Recommendation 4: that the Corporations Act be revised to clarify that the interests of shareholders can be broadly defined, encompassing both a consideration of community interests (of which shareholders are a part) and a long-term perspective. This, combined with consistent amendments to other relevant legislation (such as relating to occupational health and safety, anti-discrimination and environmental regulation), should assist in creating a more comprehensive framework for corporate social responsibility.
Recommendation 5: that voluntary measures should not be considered as an alternative to binding legislation requiring companies to act consistently with principles of sustainable development and social responsibility, but should form part of a range of mechanisms to promote corporate social responsibility.
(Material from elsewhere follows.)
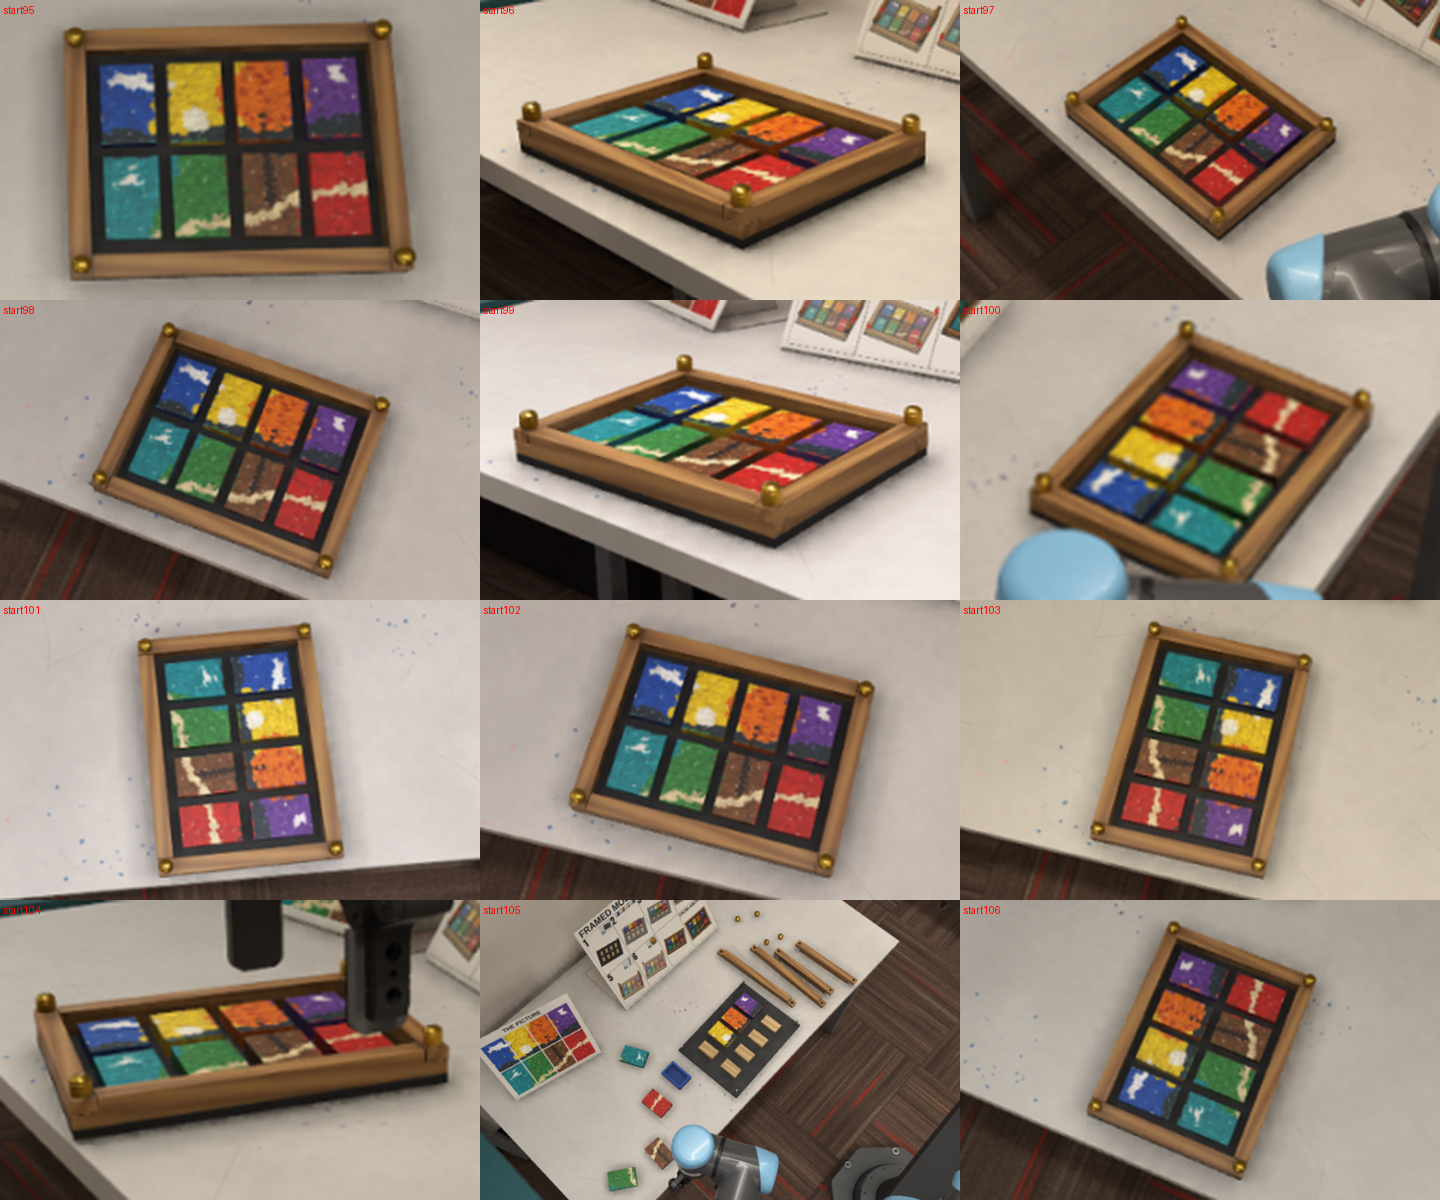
Recommendation 6: that the Corporations Act be amended to require companies to report on their performance in environmental, social and financial terms. The basis for consideration of operational compliance with environmental and social standards should be based on national laws and basic international standards (as set out, for example, in the UN Norms ).
Recommendation 7: that initiatives in other jurisdictions requiring companies to consider the interests of the environment and social concerns as part of the long term interests of the company, be actively considered for application in Australia, subject to broad community consultation.
Our comments in relation to the Inquiry Terms of Reference are set out below.
The extent to which organisational decision-makers have an existing regard for the interests of stakeholders other than shareholders, and the broader community.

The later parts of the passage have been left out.